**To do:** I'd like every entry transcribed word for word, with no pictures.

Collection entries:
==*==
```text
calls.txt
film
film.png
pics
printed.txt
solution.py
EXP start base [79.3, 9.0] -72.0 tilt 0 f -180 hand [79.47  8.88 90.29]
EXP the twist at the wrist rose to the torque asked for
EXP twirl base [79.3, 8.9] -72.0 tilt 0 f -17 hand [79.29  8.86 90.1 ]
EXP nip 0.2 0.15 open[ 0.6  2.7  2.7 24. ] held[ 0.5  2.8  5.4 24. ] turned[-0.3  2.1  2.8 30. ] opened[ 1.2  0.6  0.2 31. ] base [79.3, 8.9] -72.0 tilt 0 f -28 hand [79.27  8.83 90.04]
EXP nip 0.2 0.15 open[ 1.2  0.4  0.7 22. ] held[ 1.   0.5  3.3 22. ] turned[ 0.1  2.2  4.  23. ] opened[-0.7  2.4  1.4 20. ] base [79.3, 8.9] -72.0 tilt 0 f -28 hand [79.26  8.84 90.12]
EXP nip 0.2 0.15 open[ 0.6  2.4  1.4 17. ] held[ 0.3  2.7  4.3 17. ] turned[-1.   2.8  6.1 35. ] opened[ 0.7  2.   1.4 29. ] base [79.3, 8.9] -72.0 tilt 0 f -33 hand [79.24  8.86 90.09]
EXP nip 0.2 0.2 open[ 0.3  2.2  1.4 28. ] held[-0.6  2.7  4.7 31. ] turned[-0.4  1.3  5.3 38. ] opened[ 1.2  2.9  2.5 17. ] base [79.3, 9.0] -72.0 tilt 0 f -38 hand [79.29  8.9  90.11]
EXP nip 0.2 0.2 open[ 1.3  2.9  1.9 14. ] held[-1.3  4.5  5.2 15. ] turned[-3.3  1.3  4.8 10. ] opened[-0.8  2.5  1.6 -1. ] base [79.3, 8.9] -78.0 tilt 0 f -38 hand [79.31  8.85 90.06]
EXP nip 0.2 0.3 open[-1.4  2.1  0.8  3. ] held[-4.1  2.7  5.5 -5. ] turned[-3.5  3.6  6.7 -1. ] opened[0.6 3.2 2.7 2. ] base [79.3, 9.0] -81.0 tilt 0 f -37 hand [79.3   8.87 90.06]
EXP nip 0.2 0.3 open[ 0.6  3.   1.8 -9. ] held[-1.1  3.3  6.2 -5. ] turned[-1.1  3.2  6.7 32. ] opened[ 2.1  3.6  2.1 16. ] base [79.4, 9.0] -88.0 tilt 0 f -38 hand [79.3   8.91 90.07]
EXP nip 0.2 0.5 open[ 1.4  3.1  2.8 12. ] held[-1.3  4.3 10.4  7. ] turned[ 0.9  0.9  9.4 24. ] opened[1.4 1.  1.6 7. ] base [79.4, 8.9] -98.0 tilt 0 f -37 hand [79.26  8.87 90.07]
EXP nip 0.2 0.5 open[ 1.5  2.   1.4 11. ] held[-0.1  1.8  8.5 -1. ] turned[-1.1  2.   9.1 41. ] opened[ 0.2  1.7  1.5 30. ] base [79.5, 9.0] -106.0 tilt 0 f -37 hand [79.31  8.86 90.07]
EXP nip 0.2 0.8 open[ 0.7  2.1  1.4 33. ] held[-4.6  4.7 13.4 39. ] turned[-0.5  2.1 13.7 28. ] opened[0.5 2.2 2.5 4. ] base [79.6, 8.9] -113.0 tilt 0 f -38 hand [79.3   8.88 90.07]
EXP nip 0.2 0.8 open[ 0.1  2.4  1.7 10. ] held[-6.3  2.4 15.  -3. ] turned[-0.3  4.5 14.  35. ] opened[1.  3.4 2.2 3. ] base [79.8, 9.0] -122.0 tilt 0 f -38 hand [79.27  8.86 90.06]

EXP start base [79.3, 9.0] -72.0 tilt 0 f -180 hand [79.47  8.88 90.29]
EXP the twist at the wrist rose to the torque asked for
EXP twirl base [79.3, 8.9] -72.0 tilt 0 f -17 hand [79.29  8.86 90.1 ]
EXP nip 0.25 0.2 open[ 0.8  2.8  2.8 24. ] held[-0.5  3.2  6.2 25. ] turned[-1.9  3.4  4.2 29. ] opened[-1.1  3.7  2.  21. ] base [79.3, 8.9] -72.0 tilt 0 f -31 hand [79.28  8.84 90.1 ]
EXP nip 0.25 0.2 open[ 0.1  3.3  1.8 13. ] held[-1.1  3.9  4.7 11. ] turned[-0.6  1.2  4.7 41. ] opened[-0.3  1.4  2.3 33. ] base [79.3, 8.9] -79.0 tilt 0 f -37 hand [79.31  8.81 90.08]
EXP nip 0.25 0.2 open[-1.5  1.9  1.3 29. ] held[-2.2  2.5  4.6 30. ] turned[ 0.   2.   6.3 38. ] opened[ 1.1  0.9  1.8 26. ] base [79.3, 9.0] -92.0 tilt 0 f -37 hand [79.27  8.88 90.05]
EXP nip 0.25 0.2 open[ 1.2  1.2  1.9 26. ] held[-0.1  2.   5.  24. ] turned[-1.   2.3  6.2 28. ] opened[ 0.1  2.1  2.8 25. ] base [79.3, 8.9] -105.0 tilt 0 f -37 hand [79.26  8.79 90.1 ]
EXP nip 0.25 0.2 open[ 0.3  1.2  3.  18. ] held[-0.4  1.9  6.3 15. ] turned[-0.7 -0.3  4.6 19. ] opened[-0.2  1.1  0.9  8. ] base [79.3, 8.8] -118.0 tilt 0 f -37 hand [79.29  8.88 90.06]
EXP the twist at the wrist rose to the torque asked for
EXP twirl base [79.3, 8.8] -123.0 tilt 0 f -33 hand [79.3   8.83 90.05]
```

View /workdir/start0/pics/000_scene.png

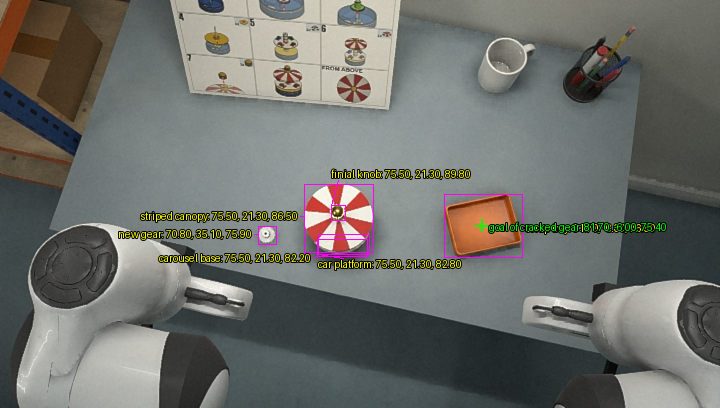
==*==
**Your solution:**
```text
calls.txt
film
film.png
pics
printed.txt
solution.py
EXP start base [79.3, 9.0] -72.0 tilt 0 f -180 hand [79.47  8.88 90.29]
EXP the twist at the wrist rose to the torque asked for
EXP twirl base [79.3, 8.9] -72.0 tilt 0 f -17 hand [79.29  8.86 90.1 ]
EXP nip 0.2 0.15 open[ 0.6  2.7  2.7 24. ] held[ 0.5  2.8  5.4 24. ] turned[-0.3  2.1  2.8 30. ] opened[ 1.2  0.6  0.2 31. ] base [79.3, 8.9] -72.0 tilt 0 f -28 hand [79.27  8.83 90.04]
EXP nip 0.2 0.15 open[ 1.2  0.4  0.7 22. ] held[ 1.   0.5  3.3 22. ] turned[ 0.1  2.2  4.  23. ] opened[-0.7  2.4  1.4 20. ] base [79.3, 8.9] -72.0 tilt 0 f -28 hand [79.26  8.84 90.12]
EXP nip 0.2 0.15 open[ 0.6  2.4  1.4 17. ] held[ 0.3  2.7  4.3 17. ] turned[-1.   2.8  6.1 35. ] opened[ 0.7  2.   1.4 29. ] base [79.3, 8.9] -72.0 tilt 0 f -33 hand [79.24  8.86 90.09]
EXP nip 0.2 0.2 open[ 0.3  2.2  1.4 28. ] held[-0.6  2.7  4.7 31. ] turned[-0.4  1.3  5.3 38. ] opened[ 1.2  2.9  2.5 17. ] base [79.3, 9.0] -72.0 tilt 0 f -38 hand [79.29  8.9  90.11]
EXP nip 0.2 0.2 open[ 1.3  2.9  1.9 14. ] held[-1.3  4.5  5.2 15. ] turned[-3.3  1.3  4.8 10. ] opened[-0.8  2.5  1.6 -1. ] base [79.3, 8.9] -78.0 tilt 0 f -38 hand [79.31  8.85 90.06]
EXP nip 0.2 0.3 open[-1.4  2.1  0.8  3. ] held[-4.1  2.7  5.5 -5. ] turned[-3.5  3.6  6.7 -1. ] opened[0.6 3.2 2.7 2. ] base [79.3, 9.0] -81.0 tilt 0 f -37 hand [79.3   8.87 90.06]
EXP nip 0.2 0.3 open[ 0.6  3.   1.8 -9. ] held[-1.1  3.3  6.2 -5. ] turned[-1.1  3.2  6.7 32. ] opened[ 2.1  3.6  2.1 16. ] base [79.4, 9.0] -88.0 tilt 0 f -38 hand [79.3   8.91 90.07]
EXP nip 0.2 0.5 open[ 1.4  3.1  2.8 12. ] held[-1.3  4.3 10.4  7. ] turned[ 0.9  0.9  9.4 24. ] opened[1.4 1.  1.6 7. ] base [79.4, 8.9] -98.0 tilt 0 f -37 hand [79.26  8.87 90.07]
EXP nip 0.2 0.5 open[ 1.5  2.   1.4 11. ] held[-0.1  1.8  8.5 -1. ] turned[-1.1  2.   9.1 41. ] opened[ 0.2  1.7  1.5 30. ] base [79.5, 9.0] -106.0 tilt 0 f -37 hand [79.31  8.86 90.07]
EXP nip 0.2 0.8 open[ 0.7  2.1  1.4 33. ] held[-4.6  4.7 13.4 39. ] turned[-0.5  2.1 13.7 28. ] opened[0.5 2.2 2.5 4. ] base [79.6, 8.9] -113.0 tilt 0 f -38 hand [79.3   8.88 90.07]
EXP nip 0.2 0.8 open[ 0.1  2.4  1.7 10. ] held[-6.3  2.4 15.  -3. ] turned[-0.3  4.5 14.  35. ] opened[1.  3.4 2.2 3. ] base [79.8, 9.0] -122.0 tilt 0 f -38 hand [79.27  8.86 90.06]

EXP start base [79.3, 9.0] -72.0 tilt 0 f -180 hand [79.47  8.88 90.29]
EXP the twist at the wrist rose to the torque asked for
EXP twirl base [79.3, 8.9] -72.0 tilt 0 f -17 hand [79.29  8.86 90.1 ]
EXP nip 0.25 0.2 open[ 0.8  2.8  2.8 24. ] held[-0.5  3.2  6.2 25. ] turned[-1.9  3.4  4.2 29. ] opened[-1.1  3.7  2.  21. ] base [79.3, 8.9] -72.0 tilt 0 f -31 hand [79.28  8.84 90.1 ]
EXP nip 0.25 0.2 open[ 0.1  3.3  1.8 13. ] held[-1.1  3.9  4.7 11. ] turned[-0.6  1.2  4.7 41. ] opened[-0.3  1.4  2.3 33. ] base [79.3, 8.9] -79.0 tilt 0 f -37 hand [79.31  8.81 90.08]
EXP nip 0.25 0.2 open[-1.5  1.9  1.3 29. ] held[-2.2  2.5  4.6 30. ] turned[ 0.   2.   6.3 38. ] opened[ 1.1  0.9  1.8 26. ] base [79.3, 9.0] -92.0 tilt 0 f -37 hand [79.27  8.88 90.05]
EXP nip 0.25 0.2 open[ 1.2  1.2  1.9 26. ] held[-0.1  2.   5.  24. ] turned[-1.   2.3  6.2 28. ] opened[ 0.1  2.1  2.8 25. ] base [79.3, 8.9] -105.0 tilt 0 f -37 hand [79.26  8.79 90.1 ]
EXP nip 0.25 0.2 open[ 0.3  1.2  3.  18. ] held[-0.4  1.9  6.3 15. ] turned[-0.7 -0.3  4.6 19. ] opened[-0.2  1.1  0.9  8. ] base [79.3, 8.8] -118.0 tilt 0 f -37 hand [79.29  8.88 90.06]
EXP the twist at the wrist rose to the torque asked for
EXP twirl base [79.3, 8.8] -123.0 tilt 0 f -33 hand [79.3   8.83 90.05]
```

View /workdir/start0/pics/000_scene.png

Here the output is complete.